An equally brilliant rack sits in the Skyline GT-R, here in late Nineties ‘R34’ guise. Nissan started official UK imports of these just as GT was really taking off, and I’d argue their success is intrinsically linked.

The R34’s data screen – component temperatures, lap times, g-force – surely appeals most to the PlayStation generation who first drove fast cars on a boxy 14in telly with a smattering of numbers on the screen. The Skyline’s graphics have dated as much as the original GT’s, but they still bewitch everyone here.

As does the whole car. It’s fantastic. While everything else betrays its Nineties roots with plenty of body roll (even the NSX), the Skyline is always flat.

Another 4WD car, it welcomes in its driver with tactile controls and predictable handling. In the dry, there seems endless grip to rely upon. It feels supremely taut in its responses and so, so fast – like it could lap the others with ease.

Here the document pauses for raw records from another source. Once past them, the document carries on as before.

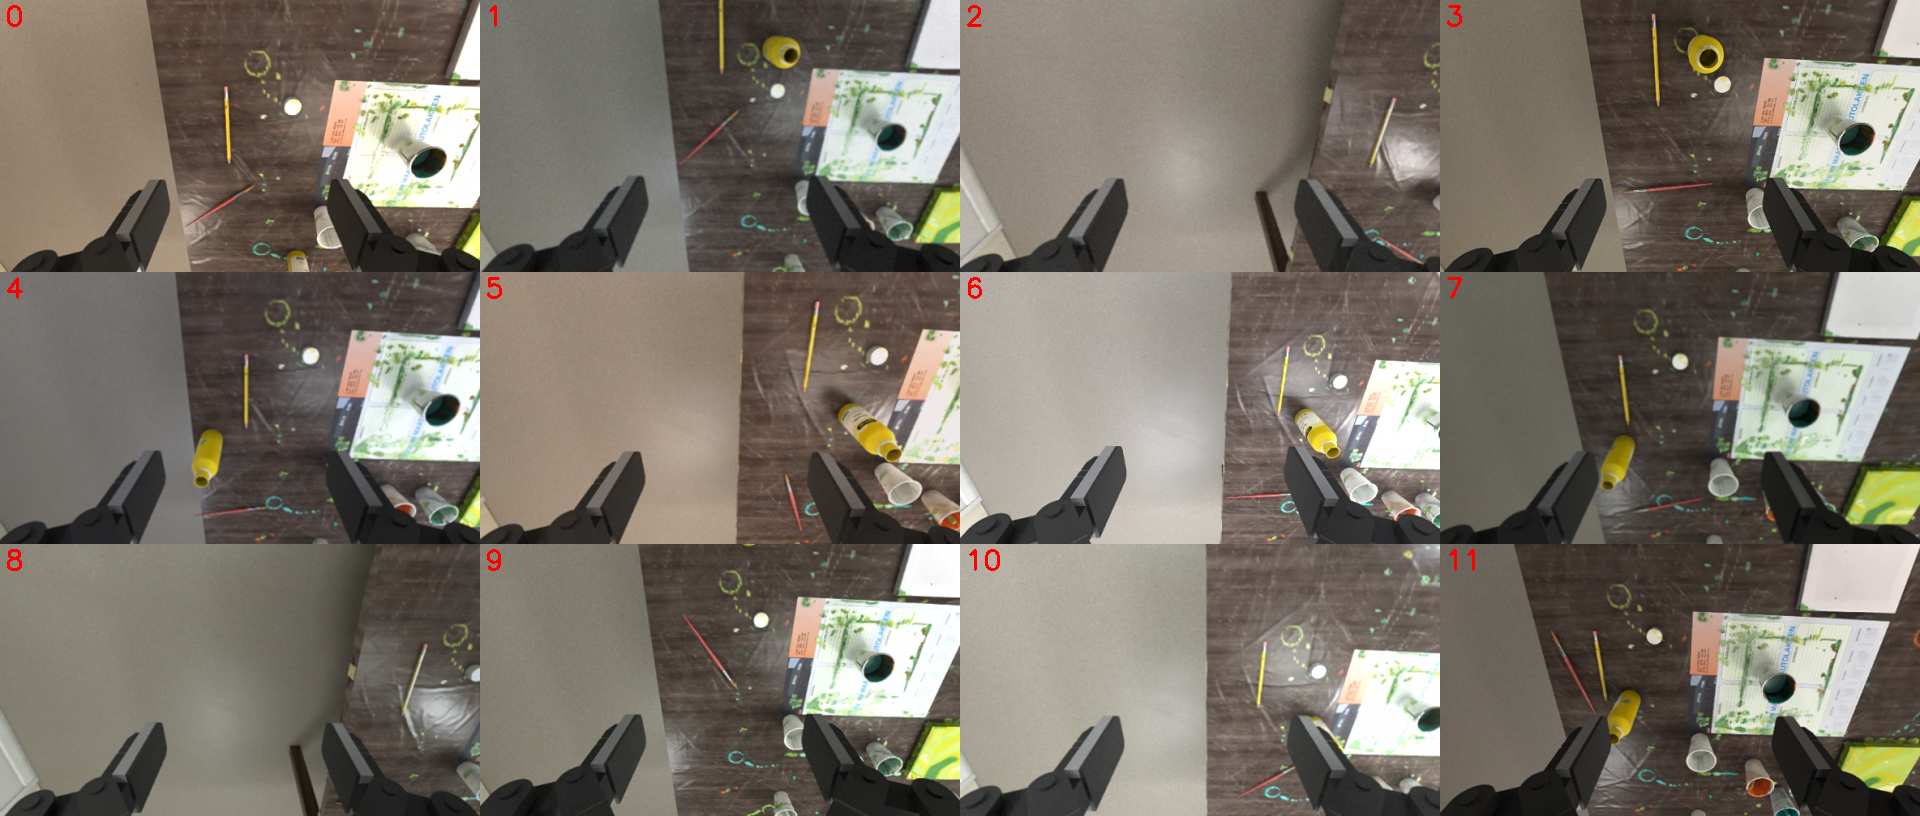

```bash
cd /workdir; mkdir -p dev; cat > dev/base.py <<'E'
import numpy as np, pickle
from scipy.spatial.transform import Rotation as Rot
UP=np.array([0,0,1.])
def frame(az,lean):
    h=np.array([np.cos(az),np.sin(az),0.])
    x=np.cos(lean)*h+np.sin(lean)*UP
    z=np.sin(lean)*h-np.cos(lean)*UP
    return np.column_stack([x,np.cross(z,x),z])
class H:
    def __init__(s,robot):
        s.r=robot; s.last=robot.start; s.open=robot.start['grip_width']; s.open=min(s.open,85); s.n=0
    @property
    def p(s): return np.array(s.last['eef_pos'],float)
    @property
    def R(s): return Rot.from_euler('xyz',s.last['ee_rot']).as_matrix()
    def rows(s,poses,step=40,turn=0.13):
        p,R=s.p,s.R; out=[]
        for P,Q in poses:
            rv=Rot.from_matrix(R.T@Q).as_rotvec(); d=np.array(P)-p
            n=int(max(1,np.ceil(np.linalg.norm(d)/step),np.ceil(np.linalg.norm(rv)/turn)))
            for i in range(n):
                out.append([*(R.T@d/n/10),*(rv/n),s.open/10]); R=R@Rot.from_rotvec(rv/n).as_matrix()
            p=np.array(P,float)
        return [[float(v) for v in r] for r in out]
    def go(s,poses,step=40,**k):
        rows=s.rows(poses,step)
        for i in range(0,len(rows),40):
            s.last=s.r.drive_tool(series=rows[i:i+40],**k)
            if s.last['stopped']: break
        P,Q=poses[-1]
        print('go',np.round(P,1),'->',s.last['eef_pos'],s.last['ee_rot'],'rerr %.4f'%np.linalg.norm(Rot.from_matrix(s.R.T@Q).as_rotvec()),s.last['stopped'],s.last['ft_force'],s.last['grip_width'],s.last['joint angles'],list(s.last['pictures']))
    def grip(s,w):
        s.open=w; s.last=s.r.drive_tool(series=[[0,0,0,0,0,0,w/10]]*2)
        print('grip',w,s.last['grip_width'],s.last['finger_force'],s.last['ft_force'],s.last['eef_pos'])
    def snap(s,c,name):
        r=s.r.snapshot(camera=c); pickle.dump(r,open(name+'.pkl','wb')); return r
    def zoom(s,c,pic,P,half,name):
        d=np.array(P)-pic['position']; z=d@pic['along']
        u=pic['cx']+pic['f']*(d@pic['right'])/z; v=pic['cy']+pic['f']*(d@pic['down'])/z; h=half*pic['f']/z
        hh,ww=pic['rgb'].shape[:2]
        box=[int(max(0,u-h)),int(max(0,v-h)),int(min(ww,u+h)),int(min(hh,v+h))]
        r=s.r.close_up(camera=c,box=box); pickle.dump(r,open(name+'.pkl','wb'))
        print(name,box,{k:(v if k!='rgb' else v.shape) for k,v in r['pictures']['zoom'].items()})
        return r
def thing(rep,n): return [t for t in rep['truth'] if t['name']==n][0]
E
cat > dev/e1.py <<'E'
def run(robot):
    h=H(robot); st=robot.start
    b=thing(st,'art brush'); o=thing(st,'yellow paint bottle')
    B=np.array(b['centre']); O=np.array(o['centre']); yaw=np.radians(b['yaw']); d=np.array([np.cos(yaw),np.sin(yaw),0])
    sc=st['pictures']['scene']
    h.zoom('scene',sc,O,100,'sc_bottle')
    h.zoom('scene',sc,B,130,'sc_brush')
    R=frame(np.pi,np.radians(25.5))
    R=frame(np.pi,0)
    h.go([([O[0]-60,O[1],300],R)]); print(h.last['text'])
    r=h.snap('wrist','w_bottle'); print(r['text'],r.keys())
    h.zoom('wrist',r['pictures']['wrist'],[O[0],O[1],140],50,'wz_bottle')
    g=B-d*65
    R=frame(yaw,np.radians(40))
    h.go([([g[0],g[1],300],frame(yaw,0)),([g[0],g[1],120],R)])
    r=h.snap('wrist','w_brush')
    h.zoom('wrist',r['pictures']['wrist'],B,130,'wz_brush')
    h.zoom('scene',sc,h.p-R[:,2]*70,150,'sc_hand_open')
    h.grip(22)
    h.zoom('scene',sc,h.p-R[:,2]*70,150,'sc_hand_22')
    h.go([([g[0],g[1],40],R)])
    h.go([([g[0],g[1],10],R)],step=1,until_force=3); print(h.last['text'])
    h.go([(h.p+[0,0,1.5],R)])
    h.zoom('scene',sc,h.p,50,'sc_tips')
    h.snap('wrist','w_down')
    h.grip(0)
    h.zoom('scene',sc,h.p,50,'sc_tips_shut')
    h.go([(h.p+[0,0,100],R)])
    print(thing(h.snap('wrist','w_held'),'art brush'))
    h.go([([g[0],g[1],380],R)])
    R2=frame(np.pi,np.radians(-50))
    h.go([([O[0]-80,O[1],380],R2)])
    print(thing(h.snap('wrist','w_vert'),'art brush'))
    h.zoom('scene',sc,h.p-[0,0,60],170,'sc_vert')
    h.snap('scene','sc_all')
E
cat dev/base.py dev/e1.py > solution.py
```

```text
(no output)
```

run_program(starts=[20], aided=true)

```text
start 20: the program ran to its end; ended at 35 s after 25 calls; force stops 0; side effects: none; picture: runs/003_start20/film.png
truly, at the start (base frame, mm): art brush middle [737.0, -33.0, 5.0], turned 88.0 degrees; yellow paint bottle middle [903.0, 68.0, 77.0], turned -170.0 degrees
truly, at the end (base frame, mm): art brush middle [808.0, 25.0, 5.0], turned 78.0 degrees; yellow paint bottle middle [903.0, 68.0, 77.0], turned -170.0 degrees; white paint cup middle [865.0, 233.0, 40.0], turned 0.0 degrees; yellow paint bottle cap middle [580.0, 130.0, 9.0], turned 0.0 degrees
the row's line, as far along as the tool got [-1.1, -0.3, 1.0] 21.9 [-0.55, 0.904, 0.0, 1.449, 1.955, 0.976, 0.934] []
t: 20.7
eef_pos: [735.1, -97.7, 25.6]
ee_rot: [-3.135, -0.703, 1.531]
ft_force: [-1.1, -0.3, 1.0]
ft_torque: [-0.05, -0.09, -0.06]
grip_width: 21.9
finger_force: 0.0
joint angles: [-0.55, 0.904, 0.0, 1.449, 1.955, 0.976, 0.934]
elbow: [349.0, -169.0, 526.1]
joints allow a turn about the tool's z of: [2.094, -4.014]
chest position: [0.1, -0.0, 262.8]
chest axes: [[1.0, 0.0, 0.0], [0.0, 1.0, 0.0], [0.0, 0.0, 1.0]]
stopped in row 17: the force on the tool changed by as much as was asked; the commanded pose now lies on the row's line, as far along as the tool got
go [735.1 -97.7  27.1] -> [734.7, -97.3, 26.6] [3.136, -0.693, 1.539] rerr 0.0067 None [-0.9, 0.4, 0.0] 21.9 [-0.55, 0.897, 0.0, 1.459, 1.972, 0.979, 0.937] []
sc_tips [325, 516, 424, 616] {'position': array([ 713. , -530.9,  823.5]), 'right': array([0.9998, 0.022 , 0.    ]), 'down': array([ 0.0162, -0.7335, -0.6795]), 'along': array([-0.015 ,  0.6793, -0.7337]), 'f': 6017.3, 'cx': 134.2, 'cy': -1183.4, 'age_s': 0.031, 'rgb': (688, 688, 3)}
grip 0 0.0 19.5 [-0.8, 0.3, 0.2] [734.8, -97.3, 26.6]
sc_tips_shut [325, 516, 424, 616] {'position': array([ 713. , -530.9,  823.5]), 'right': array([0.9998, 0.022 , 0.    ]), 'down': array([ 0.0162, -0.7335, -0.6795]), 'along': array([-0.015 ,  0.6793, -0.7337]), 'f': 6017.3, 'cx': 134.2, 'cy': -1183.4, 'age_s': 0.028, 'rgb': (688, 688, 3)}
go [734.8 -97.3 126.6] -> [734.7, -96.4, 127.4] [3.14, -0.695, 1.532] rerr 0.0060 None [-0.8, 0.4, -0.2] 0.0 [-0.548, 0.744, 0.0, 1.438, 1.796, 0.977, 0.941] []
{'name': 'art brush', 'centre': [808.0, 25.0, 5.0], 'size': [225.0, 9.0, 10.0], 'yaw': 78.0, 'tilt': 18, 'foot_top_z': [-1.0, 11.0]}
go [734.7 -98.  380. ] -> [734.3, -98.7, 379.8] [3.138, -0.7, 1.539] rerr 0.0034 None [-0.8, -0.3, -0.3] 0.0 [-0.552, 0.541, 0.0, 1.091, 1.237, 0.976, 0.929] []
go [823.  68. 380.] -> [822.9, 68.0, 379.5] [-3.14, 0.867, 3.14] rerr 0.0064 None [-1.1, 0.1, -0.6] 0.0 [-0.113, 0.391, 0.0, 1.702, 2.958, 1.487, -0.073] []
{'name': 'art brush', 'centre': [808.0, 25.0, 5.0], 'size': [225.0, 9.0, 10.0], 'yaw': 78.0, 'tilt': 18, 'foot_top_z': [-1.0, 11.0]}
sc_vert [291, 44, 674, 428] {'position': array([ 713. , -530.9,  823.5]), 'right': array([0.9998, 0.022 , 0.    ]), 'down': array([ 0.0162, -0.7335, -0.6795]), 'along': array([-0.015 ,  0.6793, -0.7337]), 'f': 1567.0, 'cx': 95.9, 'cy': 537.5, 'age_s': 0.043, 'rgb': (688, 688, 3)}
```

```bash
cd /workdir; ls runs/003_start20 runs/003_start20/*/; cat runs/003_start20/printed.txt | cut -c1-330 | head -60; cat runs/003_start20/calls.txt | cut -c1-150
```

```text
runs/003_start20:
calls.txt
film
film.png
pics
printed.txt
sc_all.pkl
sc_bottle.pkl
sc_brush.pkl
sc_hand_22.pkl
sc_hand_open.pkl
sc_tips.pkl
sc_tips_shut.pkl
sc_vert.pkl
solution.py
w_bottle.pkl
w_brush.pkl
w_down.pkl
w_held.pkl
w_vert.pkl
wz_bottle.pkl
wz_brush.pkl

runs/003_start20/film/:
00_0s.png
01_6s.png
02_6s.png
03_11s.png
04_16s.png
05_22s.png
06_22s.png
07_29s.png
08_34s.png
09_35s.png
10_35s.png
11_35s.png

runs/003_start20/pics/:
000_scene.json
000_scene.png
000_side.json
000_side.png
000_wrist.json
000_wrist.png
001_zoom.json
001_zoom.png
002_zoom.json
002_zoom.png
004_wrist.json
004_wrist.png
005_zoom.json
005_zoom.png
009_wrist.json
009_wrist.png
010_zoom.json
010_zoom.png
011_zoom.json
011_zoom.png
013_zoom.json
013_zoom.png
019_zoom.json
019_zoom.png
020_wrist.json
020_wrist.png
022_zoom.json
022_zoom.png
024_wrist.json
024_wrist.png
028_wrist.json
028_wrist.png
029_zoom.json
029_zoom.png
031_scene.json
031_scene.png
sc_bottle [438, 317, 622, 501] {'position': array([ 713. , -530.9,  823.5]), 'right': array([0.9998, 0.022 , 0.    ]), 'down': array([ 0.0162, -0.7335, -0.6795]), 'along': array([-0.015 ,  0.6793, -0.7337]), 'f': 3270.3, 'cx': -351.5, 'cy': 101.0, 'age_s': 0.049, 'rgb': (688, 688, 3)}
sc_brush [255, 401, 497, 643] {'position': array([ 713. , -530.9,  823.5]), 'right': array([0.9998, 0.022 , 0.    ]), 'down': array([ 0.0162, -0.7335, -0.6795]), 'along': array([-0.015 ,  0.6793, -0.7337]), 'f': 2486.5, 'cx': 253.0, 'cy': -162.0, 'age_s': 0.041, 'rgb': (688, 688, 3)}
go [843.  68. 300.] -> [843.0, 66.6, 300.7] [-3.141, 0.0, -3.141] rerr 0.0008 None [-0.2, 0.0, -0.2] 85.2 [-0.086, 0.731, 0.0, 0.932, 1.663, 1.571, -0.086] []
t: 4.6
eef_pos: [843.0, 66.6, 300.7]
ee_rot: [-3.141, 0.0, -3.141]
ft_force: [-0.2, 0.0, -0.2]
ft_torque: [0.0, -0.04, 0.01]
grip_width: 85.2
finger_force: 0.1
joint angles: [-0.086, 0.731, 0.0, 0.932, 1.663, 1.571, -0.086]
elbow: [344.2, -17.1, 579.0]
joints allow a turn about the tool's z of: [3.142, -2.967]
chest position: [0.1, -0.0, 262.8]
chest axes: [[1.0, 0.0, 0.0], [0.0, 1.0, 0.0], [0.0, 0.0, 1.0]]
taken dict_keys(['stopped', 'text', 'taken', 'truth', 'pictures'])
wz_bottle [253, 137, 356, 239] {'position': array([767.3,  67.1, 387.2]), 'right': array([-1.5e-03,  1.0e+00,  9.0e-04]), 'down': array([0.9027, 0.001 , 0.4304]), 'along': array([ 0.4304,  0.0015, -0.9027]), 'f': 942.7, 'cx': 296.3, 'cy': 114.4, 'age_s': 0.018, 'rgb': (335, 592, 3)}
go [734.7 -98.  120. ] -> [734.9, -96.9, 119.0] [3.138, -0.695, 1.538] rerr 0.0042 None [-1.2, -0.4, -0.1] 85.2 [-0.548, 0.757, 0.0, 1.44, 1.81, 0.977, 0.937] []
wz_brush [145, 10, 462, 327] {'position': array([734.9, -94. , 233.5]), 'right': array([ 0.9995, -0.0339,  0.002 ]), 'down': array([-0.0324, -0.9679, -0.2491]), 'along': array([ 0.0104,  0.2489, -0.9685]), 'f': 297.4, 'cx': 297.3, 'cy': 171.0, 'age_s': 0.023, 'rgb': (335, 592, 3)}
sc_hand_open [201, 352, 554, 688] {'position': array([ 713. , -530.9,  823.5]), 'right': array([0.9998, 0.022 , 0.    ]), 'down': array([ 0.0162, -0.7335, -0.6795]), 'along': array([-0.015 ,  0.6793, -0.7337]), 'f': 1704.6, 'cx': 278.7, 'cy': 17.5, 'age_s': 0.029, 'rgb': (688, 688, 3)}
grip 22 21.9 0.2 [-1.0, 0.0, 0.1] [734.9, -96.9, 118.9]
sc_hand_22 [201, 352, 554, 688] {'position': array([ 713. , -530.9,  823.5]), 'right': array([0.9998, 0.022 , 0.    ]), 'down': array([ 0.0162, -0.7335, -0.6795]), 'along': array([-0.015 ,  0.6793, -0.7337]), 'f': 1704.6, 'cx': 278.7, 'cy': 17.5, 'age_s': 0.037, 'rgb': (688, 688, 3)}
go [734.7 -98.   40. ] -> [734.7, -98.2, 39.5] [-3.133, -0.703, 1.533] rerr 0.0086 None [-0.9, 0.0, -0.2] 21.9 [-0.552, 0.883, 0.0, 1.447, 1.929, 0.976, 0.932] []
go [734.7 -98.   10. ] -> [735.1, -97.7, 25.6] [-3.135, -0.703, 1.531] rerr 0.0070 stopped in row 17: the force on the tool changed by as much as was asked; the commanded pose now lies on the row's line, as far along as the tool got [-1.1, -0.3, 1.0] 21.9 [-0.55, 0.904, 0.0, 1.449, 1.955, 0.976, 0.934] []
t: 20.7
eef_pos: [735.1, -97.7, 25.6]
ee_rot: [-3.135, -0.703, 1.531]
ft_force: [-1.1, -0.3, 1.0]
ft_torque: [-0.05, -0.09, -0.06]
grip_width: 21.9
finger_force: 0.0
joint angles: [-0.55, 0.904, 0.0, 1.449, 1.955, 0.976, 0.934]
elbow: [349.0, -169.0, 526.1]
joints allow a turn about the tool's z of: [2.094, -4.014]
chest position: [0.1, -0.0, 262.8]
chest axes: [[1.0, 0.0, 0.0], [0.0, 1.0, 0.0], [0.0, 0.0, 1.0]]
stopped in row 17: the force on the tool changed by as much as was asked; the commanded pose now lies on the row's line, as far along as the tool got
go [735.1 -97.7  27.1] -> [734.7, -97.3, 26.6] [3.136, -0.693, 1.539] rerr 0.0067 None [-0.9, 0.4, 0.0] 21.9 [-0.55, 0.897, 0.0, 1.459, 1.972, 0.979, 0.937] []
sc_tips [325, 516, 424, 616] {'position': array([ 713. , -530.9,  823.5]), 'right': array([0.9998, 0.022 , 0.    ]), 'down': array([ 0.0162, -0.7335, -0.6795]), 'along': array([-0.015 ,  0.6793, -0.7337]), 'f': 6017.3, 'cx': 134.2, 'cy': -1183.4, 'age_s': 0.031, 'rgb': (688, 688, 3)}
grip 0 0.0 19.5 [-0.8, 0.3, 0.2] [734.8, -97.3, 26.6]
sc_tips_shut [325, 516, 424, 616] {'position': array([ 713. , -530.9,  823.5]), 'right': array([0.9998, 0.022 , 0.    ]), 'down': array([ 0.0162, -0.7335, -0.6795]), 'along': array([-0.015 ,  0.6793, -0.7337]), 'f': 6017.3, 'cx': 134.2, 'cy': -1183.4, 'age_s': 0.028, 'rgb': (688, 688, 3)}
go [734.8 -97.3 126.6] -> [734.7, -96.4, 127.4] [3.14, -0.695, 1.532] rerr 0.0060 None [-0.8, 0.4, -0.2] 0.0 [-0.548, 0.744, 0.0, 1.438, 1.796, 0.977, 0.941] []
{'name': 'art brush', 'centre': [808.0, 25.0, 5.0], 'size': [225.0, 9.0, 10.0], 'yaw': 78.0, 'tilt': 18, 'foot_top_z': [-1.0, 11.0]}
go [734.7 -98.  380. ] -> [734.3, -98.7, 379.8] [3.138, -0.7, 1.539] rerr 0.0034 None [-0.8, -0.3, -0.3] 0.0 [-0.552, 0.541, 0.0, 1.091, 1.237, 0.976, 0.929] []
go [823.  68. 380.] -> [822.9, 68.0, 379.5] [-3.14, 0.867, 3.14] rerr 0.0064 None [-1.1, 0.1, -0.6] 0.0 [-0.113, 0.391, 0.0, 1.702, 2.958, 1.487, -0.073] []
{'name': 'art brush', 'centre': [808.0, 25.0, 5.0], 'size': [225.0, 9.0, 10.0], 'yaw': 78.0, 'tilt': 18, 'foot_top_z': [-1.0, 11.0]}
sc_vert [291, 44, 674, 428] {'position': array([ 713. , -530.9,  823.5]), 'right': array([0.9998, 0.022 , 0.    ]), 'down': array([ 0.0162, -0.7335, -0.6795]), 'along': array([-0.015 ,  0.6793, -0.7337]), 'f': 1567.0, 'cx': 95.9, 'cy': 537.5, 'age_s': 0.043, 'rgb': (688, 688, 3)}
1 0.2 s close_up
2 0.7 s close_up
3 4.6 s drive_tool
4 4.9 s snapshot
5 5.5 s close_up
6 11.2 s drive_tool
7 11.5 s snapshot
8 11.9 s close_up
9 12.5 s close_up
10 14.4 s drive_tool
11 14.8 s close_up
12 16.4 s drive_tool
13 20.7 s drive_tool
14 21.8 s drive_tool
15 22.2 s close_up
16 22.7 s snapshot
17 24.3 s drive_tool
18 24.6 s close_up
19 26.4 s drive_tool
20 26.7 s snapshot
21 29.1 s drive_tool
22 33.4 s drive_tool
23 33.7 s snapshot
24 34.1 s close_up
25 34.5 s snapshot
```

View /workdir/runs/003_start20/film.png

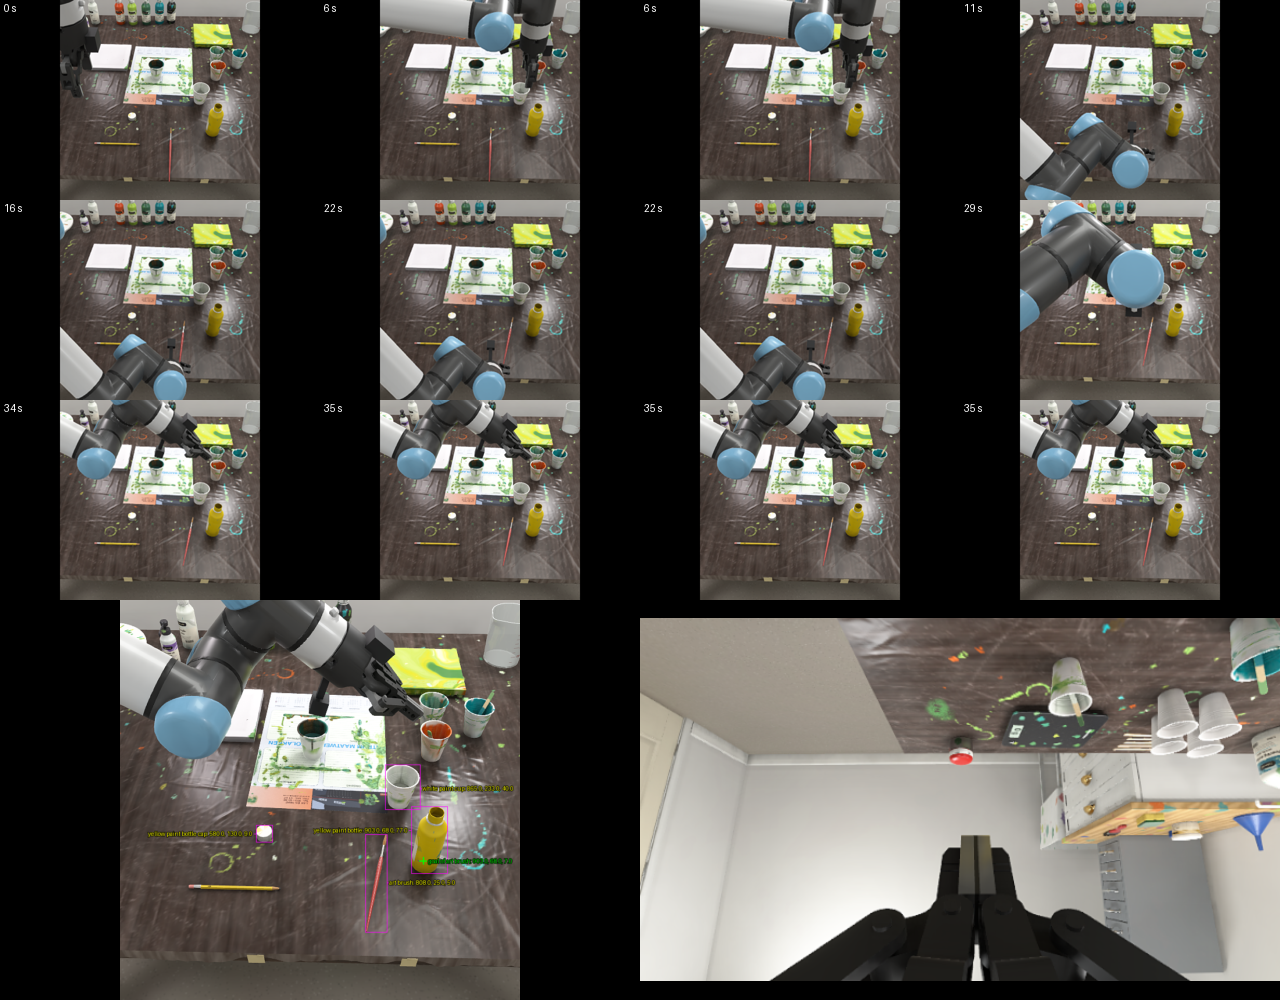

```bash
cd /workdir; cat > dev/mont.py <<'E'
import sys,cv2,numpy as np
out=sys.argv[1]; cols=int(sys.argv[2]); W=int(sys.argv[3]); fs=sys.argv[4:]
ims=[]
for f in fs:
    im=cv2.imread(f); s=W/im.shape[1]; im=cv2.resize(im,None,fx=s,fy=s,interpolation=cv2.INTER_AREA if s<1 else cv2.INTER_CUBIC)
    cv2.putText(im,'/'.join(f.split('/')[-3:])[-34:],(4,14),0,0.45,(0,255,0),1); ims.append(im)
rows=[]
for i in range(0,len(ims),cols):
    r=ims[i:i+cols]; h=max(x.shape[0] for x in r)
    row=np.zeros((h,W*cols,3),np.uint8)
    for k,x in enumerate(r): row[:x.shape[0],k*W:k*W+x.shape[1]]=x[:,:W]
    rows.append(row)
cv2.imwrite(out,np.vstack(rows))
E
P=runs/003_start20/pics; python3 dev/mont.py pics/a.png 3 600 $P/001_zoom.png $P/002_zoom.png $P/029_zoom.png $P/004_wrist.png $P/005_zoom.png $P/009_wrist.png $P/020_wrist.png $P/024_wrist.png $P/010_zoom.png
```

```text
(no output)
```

But so beautifully judged is its steering, and so feelsome and communicative is, well, the whole car, it’d be a crime to just follow the grippiest, most efficient line around a circuit. The bombastic power of its twin-turbo 2.6-litre straight-six means it’ll happily slide under power.

You need to turn it in aggressively, tell the car that’s what you want to do. But once the rear’s swung around you can feel the clever 4WD shuffling power around as the car drives beautifully out of the corner. The car I defaulted to in my bedroom is the car I’m blown over by 20 years later, on an actual circuit.

So it’s clear GT – and its fastidious creator, Kazunori Yamauchi – nailed dynamic realism. But while the game encourages you to be ruthlessly fast, to pick the best car to win, today has proved there’s joy in driving cars for more than sheer speed.

The two that have forced me unwisely into the classifieds, ones that demand real pounds, not imaginary credits, are the hoodlum saloons, the Impreza and Evo. They’re two of the best cars I’ve ever driven. In the electronic and the real world.